Meminta kepada Kapolda Maluku Utara (Malut) agar segera usut tuntas pelaku pembunuhan yang terjadi saat ini. Massa aksi juga meminta kepada Kapolri untuk membentuk tim khusus dan melakukan operasi militer dalam rangka menyisir hutan Halmahera.

Tuntutan terakhir para massa aksi yang disampaikan adalah meminta kepada Polda Malut dan Polres Haltim agar dapat tuntaskan 8 DPO yang hingga kini belum juga tertangkap.

“Kami juga menegaskan jika tidak dipenuhi, maka akan menimbulkan amarah warga yang meninggi,” kata Korlap Aksi Nanang Suaib.

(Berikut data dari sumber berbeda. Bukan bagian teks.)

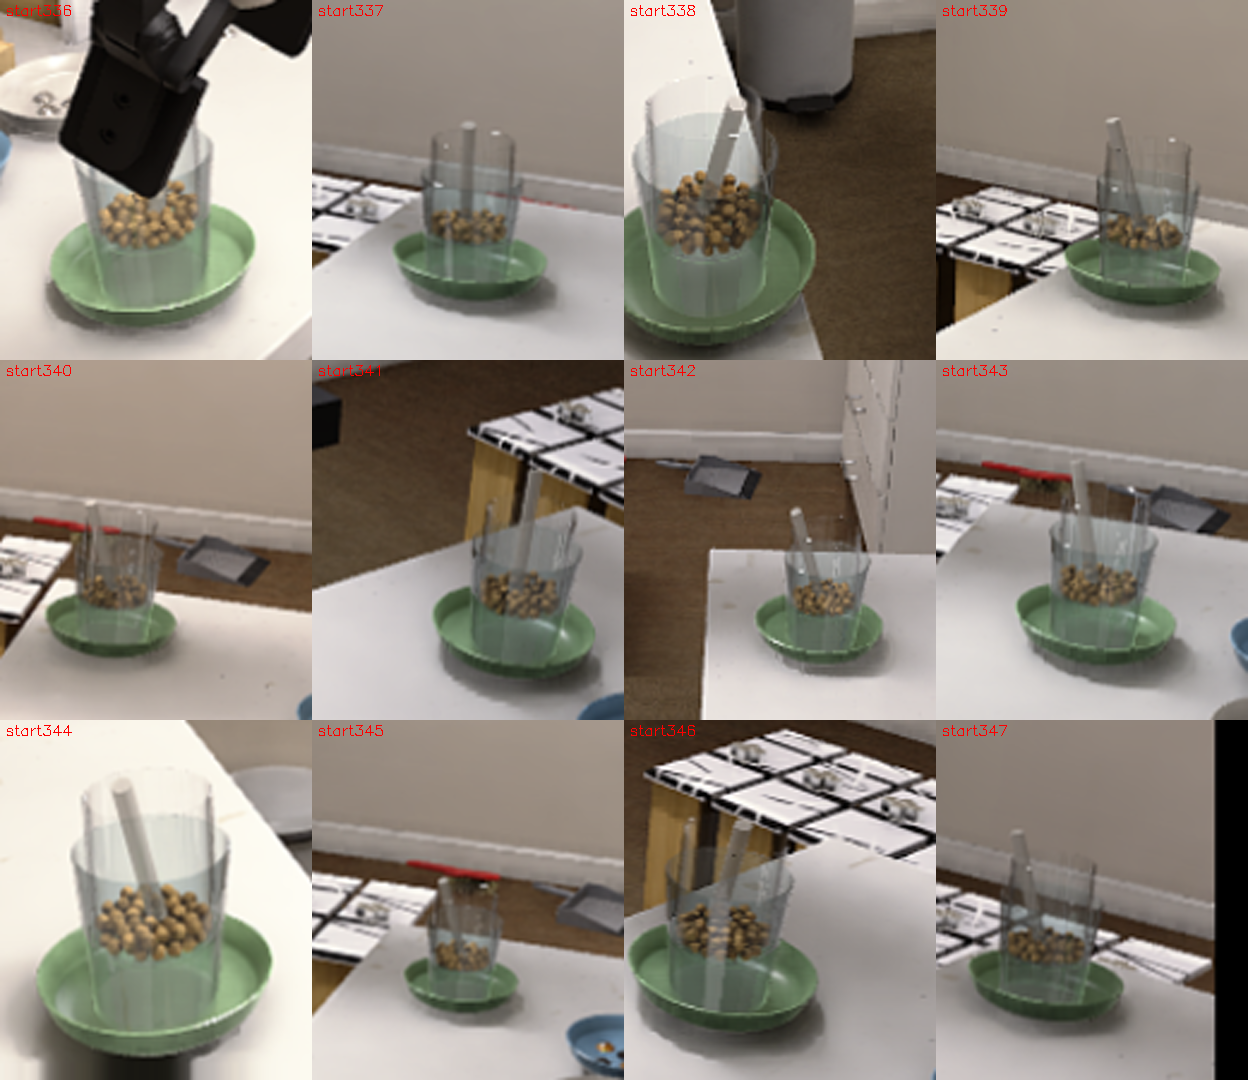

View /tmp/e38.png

Sementara itu Kapolres Haltim AKBP. Eddy Sugiharto menanggapi massa aksi dan menyampaikan turut berduka cita atas meninggalnya korban pembunuhan yang terjadi di Gotowasi Maba Selatan.

Kapolres mengakui jika pihaknya saat ini selalu berupaya melakukan program pengamanan Kamtibmas dalam rangka keamanan dan kenyamanan warga, akan tetapi dirinya mengakui masih saja terjadi aksi pembunuhan yang tidak diduga akan terjadi.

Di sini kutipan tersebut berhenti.